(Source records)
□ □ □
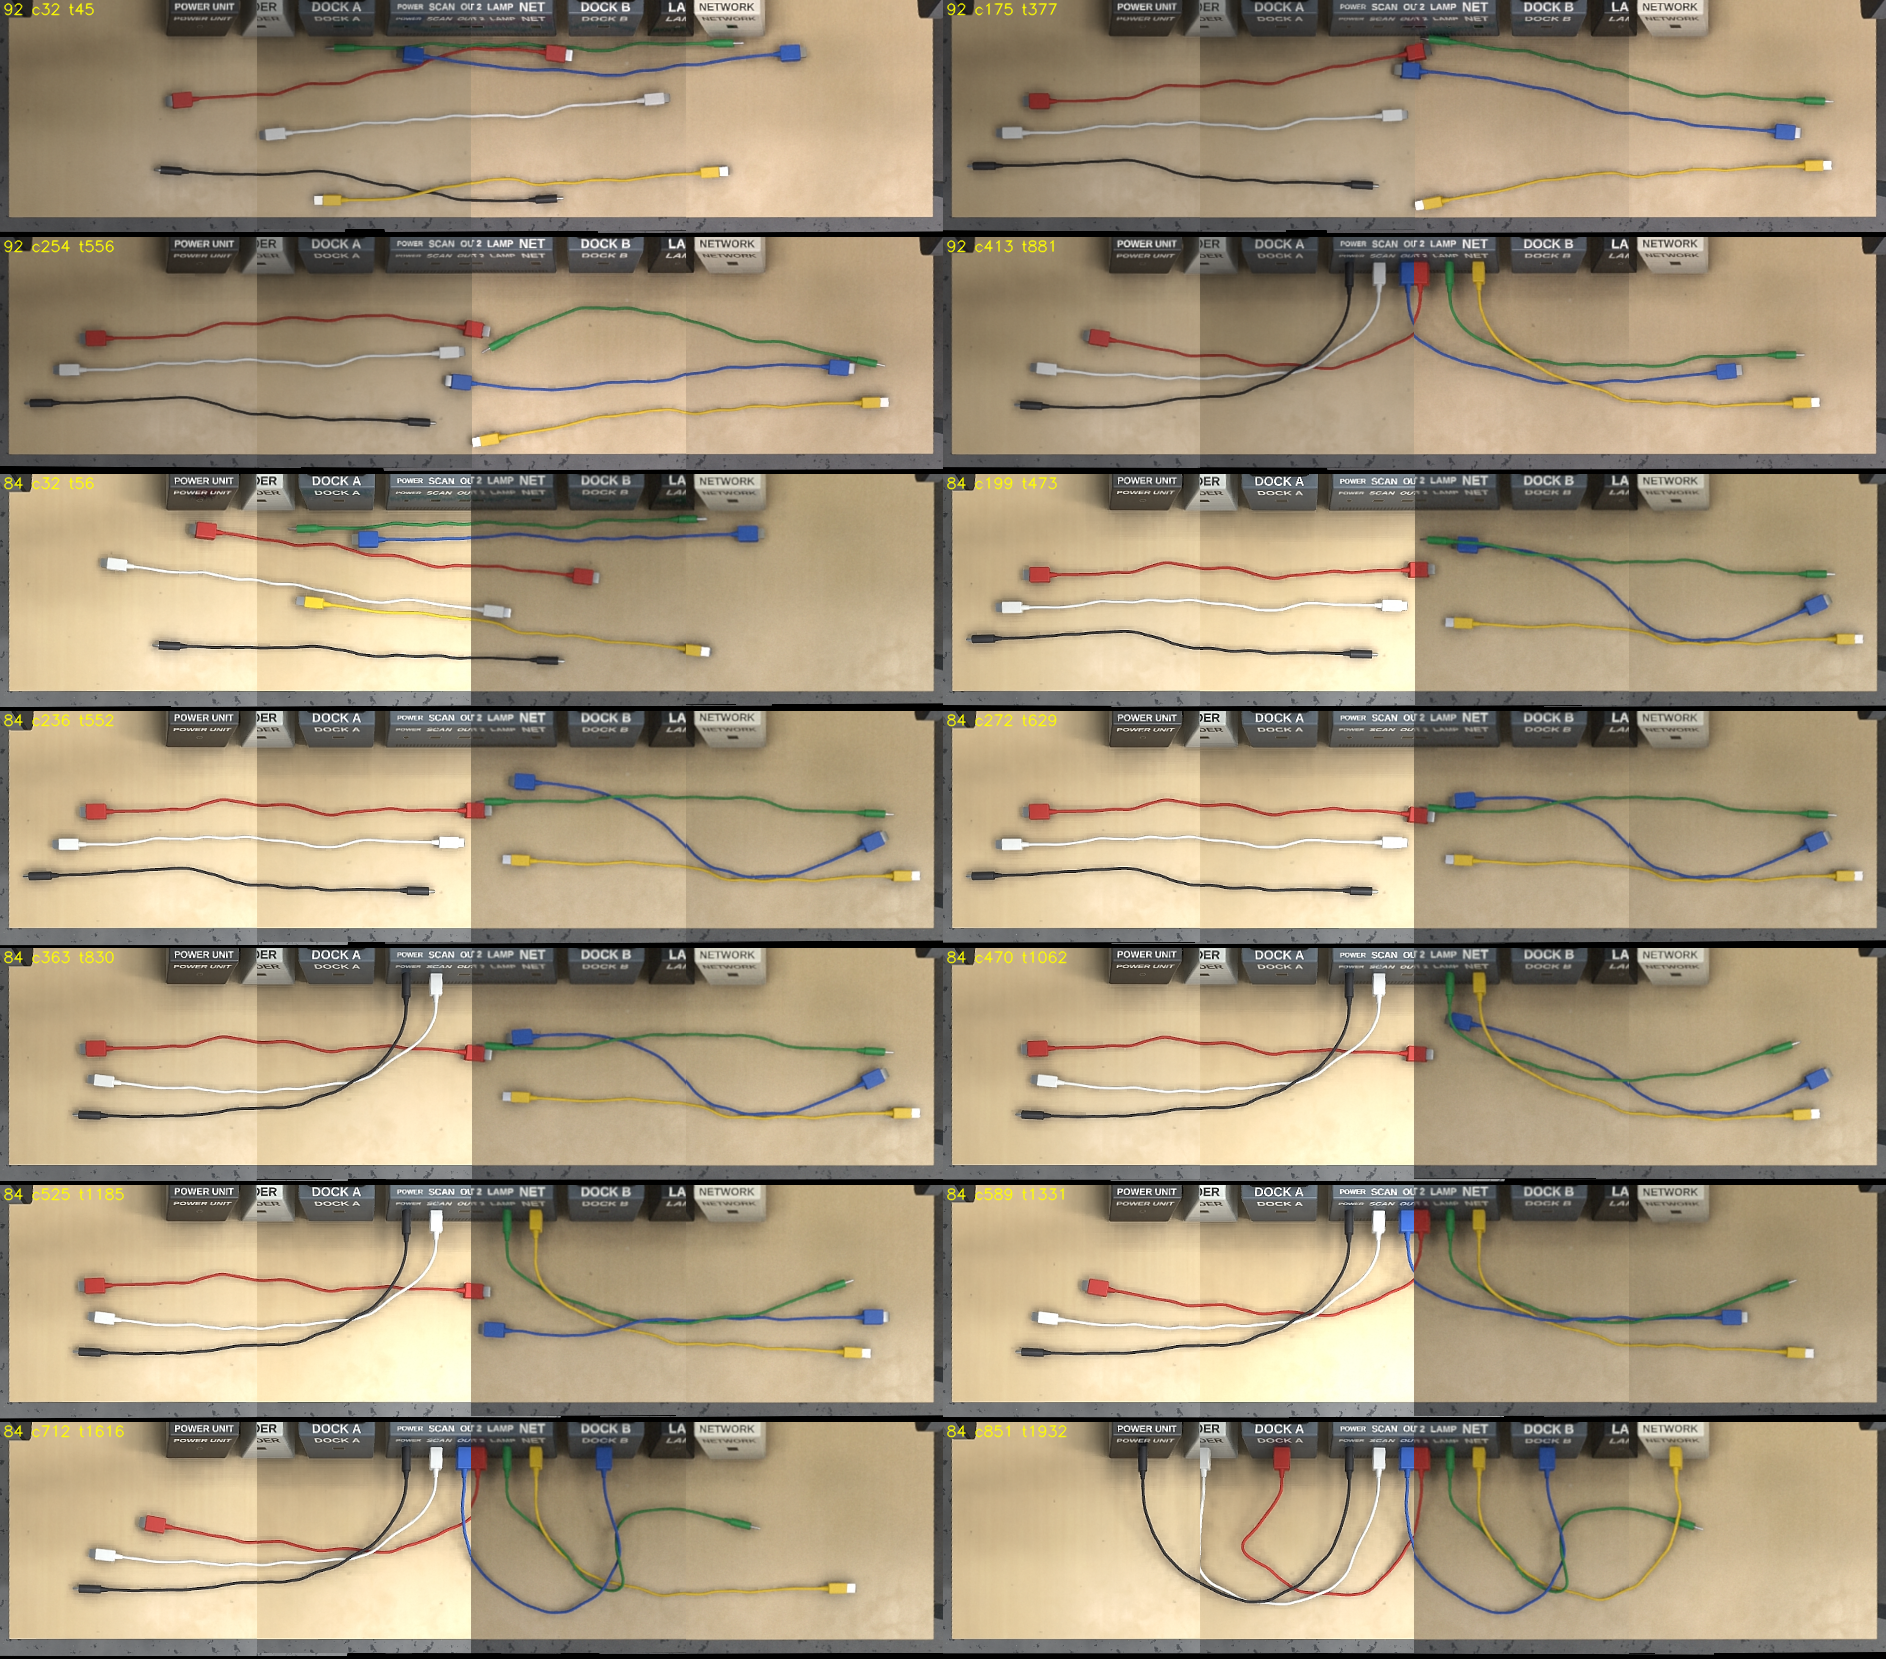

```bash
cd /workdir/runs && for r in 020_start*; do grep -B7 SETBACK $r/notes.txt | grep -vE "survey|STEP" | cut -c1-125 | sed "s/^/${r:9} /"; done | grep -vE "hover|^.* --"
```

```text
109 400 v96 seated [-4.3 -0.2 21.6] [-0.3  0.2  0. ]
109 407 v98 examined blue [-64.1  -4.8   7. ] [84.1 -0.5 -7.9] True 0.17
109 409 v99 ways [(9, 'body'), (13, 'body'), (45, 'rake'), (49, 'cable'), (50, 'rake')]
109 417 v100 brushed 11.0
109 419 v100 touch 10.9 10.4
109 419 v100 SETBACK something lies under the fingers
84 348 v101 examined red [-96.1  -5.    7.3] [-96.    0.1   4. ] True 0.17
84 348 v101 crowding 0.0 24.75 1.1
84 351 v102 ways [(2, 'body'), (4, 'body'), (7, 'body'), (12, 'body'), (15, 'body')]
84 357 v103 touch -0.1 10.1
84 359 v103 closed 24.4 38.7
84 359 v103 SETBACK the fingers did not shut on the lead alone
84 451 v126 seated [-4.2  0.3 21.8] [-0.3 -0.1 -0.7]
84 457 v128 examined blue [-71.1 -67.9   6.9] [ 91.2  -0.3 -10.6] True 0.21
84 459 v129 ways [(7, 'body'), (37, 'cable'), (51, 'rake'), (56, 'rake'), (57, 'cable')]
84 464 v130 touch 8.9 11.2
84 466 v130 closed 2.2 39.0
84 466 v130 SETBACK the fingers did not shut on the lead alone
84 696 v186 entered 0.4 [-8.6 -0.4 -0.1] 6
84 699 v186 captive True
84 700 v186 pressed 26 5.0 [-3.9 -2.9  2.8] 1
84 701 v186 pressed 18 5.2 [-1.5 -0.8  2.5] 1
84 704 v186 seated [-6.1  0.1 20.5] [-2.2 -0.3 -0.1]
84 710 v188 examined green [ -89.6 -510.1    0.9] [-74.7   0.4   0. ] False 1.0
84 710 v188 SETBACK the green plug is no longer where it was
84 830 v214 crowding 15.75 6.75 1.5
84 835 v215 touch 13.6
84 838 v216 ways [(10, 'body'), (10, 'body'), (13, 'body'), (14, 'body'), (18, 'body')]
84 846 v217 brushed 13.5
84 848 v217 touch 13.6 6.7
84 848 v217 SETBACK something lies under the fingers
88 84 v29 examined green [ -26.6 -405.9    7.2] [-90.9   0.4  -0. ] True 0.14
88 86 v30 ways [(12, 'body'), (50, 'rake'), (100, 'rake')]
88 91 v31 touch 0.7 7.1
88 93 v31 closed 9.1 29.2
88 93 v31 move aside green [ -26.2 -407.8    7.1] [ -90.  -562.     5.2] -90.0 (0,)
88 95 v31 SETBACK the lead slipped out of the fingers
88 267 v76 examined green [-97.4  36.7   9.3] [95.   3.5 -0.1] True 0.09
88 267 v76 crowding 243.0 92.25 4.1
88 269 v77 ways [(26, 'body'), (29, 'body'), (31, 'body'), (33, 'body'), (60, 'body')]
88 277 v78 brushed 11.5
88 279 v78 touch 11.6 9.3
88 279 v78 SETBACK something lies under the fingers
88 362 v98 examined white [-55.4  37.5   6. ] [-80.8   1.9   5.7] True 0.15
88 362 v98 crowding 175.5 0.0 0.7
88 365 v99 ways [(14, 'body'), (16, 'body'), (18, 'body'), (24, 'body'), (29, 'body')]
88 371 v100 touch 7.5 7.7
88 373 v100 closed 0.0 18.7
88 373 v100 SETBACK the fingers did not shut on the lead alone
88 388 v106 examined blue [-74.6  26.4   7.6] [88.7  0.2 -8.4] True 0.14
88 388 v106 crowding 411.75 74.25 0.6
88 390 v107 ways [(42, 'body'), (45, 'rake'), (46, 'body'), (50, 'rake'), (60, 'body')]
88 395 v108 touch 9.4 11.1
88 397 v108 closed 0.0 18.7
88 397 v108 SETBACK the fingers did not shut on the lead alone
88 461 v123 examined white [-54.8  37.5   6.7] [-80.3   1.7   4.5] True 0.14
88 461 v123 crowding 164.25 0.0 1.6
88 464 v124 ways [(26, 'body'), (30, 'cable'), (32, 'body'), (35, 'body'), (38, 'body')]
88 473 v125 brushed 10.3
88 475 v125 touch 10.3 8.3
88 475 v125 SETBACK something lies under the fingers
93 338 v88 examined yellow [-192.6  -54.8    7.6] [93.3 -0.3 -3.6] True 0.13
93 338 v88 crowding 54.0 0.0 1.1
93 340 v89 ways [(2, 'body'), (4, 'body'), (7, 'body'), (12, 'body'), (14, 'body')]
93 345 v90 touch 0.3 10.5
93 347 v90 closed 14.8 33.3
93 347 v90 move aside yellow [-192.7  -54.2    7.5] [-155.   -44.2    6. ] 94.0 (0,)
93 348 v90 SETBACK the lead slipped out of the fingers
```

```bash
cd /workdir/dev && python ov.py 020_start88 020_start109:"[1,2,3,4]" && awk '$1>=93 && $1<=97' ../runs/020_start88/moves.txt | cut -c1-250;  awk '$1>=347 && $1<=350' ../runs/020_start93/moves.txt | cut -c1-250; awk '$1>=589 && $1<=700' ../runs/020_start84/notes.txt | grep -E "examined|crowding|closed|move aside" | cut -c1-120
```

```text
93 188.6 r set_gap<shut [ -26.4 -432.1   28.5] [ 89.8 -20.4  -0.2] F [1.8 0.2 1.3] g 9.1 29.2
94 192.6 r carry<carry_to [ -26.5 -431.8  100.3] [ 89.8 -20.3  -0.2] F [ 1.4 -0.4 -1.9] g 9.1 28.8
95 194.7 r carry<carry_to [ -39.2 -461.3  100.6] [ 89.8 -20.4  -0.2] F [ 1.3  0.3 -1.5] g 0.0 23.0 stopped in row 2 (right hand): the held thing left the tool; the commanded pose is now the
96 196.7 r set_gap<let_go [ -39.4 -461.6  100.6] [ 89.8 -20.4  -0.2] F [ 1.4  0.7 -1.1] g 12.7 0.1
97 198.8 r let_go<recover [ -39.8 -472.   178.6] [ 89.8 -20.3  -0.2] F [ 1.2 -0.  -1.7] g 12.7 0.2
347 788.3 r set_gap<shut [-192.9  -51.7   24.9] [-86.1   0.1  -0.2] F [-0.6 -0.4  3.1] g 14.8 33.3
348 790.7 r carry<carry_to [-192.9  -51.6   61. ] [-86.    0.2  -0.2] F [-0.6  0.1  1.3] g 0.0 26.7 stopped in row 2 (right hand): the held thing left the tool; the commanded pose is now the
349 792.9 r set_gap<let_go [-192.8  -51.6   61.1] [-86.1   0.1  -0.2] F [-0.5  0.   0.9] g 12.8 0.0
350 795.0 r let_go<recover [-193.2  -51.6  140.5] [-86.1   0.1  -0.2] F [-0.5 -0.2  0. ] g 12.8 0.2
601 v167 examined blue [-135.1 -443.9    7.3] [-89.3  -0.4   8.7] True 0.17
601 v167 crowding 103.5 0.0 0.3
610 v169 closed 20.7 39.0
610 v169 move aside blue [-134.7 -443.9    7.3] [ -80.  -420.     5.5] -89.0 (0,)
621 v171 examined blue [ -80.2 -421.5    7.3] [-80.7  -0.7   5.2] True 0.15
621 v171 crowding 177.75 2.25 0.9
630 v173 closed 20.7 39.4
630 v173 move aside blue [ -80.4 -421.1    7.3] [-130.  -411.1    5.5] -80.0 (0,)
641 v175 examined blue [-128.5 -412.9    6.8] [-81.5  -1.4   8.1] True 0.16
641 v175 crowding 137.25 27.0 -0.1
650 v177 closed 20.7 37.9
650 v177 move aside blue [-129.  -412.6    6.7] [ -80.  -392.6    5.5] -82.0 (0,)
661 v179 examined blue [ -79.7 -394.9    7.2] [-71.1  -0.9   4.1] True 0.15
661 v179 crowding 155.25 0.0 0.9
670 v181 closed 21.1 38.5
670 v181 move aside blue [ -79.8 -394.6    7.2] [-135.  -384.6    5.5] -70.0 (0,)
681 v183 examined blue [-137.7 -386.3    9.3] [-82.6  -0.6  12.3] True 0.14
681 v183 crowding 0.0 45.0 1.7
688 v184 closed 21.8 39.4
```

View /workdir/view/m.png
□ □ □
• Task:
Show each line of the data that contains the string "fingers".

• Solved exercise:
109 419 v100 SETBACK something lies under the fingers
84 359 v103 SETBACK the fingers did not shut on the lead alone
84 466 v130 SETBACK the fingers did not shut on the lead alone
84 848 v217 SETBACK something lies under the fingers
88 95 v31 SETBACK the lead slipped out of the fingers
88 279 v78 SETBACK something lies under the fingers
88 373 v100 SETBACK the fingers did not shut on the lead alone
88 397 v108 SETBACK the fingers did not shut on the lead alone
88 475 v125 SETBACK something lies under the fingers
93 348 v90 SETBACK the lead slipped out of the fingers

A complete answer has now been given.